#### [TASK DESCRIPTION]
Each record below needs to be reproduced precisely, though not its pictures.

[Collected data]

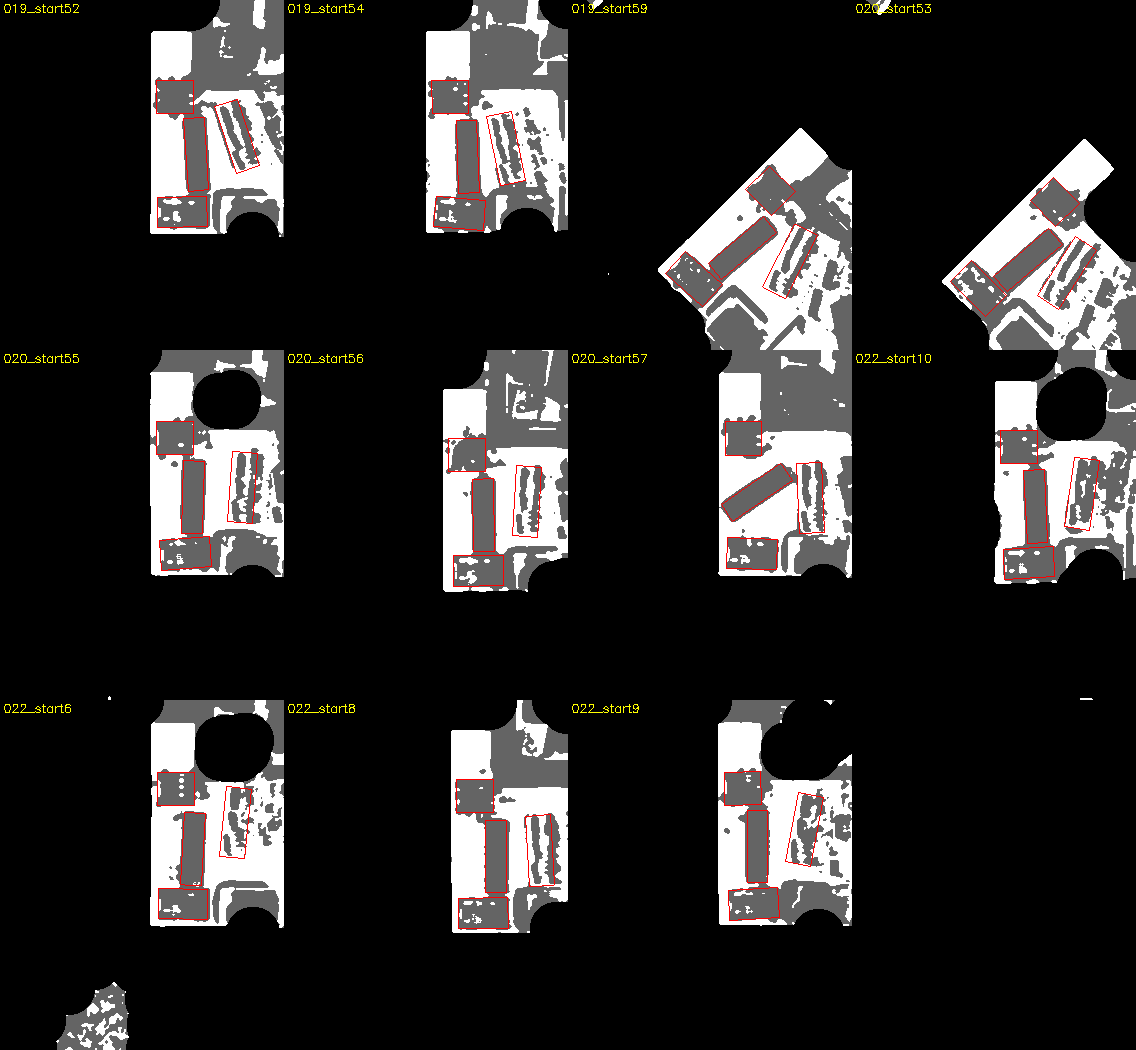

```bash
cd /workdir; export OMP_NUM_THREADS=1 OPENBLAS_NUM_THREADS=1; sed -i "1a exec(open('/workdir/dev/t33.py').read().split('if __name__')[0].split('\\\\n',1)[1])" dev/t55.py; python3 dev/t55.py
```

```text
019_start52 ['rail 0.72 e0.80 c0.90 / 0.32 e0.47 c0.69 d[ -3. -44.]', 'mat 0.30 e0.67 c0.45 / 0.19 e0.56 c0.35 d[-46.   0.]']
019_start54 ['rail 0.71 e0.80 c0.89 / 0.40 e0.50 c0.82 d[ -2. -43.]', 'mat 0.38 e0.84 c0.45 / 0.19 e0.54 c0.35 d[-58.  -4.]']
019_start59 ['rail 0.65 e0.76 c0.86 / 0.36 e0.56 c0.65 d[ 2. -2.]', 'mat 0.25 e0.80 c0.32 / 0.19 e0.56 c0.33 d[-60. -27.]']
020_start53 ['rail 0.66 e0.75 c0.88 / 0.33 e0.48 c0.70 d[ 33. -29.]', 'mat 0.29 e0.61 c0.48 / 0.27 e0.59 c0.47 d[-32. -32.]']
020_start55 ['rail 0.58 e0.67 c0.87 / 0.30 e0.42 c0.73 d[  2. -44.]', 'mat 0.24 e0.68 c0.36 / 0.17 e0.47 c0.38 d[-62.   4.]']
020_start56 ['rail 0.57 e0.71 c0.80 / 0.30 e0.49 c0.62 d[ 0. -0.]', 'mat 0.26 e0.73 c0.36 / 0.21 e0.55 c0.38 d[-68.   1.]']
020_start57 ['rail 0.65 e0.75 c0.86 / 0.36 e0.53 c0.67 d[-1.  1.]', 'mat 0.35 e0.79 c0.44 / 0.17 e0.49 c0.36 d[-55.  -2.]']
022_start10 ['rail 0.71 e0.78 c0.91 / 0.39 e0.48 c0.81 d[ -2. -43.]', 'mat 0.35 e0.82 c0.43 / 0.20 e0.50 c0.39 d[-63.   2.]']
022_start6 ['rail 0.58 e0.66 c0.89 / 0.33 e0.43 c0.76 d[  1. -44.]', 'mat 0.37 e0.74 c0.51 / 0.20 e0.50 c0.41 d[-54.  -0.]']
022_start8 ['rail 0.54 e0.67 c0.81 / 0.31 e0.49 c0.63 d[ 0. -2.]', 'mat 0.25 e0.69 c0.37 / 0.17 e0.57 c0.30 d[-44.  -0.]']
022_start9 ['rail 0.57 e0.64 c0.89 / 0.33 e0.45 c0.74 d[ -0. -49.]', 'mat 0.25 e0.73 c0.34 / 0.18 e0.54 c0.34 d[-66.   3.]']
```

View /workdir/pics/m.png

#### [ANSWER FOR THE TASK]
```bash
cd /workdir; export OMP_NUM_THREADS=1 OPENBLAS_NUM_THREADS=1; sed -i "1a exec(open('/workdir/dev/t33.py').read().split('if __name__')[0].split('\\\\n',1)[1])" dev/t55.py; python3 dev/t55.py
```

```text
019_start52 ['rail 0.72 e0.80 c0.90 / 0.32 e0.47 c0.69 d[ -3. -44.]', 'mat 0.30 e0.67 c0.45 / 0.19 e0.56 c0.35 d[-46.   0.]']
019_start54 ['rail 0.71 e0.80 c0.89 / 0.40 e0.50 c0.82 d[ -2. -43.]', 'mat 0.38 e0.84 c0.45 / 0.19 e0.54 c0.35 d[-58.  -4.]']
019_start59 ['rail 0.65 e0.76 c0.86 / 0.36 e0.56 c0.65 d[ 2. -2.]', 'mat 0.25 e0.80 c0.32 / 0.19 e0.56 c0.33 d[-60. -27.]']
020_start53 ['rail 0.66 e0.75 c0.88 / 0.33 e0.48 c0.70 d[ 33. -29.]', 'mat 0.29 e0.61 c0.48 / 0.27 e0.59 c0.47 d[-32. -32.]']
020_start55 ['rail 0.58 e0.67 c0.87 / 0.30 e0.42 c0.73 d[  2. -44.]', 'mat 0.24 e0.68 c0.36 / 0.17 e0.47 c0.38 d[-62.   4.]']
020_start56 ['rail 0.57 e0.71 c0.80 / 0.30 e0.49 c0.62 d[ 0. -0.]', 'mat 0.26 e0.73 c0.36 / 0.21 e0.55 c0.38 d[-68.   1.]']
020_start57 ['rail 0.65 e0.75 c0.86 / 0.36 e0.53 c0.67 d[-1.  1.]', 'mat 0.35 e0.79 c0.44 / 0.17 e0.49 c0.36 d[-55.  -2.]']
022_start10 ['rail 0.71 e0.78 c0.91 / 0.39 e0.48 c0.81 d[ -2. -43.]', 'mat 0.35 e0.82 c0.43 / 0.20 e0.50 c0.39 d[-63.   2.]']
022_start6 ['rail 0.58 e0.66 c0.89 / 0.33 e0.43 c0.76 d[  1. -44.]', 'mat 0.37 e0.74 c0.51 / 0.20 e0.50 c0.41 d[-54.  -0.]']
022_start8 ['rail 0.54 e0.67 c0.81 / 0.31 e0.49 c0.63 d[ 0. -2.]', 'mat 0.25 e0.69 c0.37 / 0.17 e0.57 c0.30 d[-44.  -0.]']
022_start9 ['rail 0.57 e0.64 c0.89 / 0.33 e0.45 c0.74 d[ -0. -49.]', 'mat 0.25 e0.73 c0.34 / 0.18 e0.54 c0.34 d[-66.   3.]']
```

View /workdir/pics/m.png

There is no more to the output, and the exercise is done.